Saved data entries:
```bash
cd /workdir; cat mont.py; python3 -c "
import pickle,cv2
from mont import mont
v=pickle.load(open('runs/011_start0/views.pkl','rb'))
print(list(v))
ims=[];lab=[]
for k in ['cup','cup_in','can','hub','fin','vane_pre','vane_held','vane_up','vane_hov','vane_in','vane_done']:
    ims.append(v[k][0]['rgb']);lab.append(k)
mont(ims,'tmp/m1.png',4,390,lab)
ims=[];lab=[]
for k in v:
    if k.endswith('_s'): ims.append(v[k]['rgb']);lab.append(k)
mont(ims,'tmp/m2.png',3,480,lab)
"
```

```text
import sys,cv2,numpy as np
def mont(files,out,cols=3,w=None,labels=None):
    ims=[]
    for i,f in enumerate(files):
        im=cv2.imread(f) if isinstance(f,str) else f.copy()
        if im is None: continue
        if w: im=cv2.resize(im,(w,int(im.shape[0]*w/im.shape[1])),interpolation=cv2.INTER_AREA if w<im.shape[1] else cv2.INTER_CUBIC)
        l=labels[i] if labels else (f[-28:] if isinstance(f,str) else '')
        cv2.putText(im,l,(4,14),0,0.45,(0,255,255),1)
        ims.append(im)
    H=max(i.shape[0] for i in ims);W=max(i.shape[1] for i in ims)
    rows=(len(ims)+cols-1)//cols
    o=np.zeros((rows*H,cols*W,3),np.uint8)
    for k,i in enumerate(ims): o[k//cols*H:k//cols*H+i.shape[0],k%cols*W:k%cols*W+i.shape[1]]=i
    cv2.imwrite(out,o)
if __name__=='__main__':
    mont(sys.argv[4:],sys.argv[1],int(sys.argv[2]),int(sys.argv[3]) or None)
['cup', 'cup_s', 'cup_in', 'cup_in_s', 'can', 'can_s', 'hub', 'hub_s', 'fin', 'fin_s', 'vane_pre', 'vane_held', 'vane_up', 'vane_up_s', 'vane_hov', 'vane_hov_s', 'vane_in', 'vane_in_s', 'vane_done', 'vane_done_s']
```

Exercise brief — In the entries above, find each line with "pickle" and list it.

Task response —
import pickle,cv2
v=pickle.load(open('runs/011_start0/views.pkl','rb'))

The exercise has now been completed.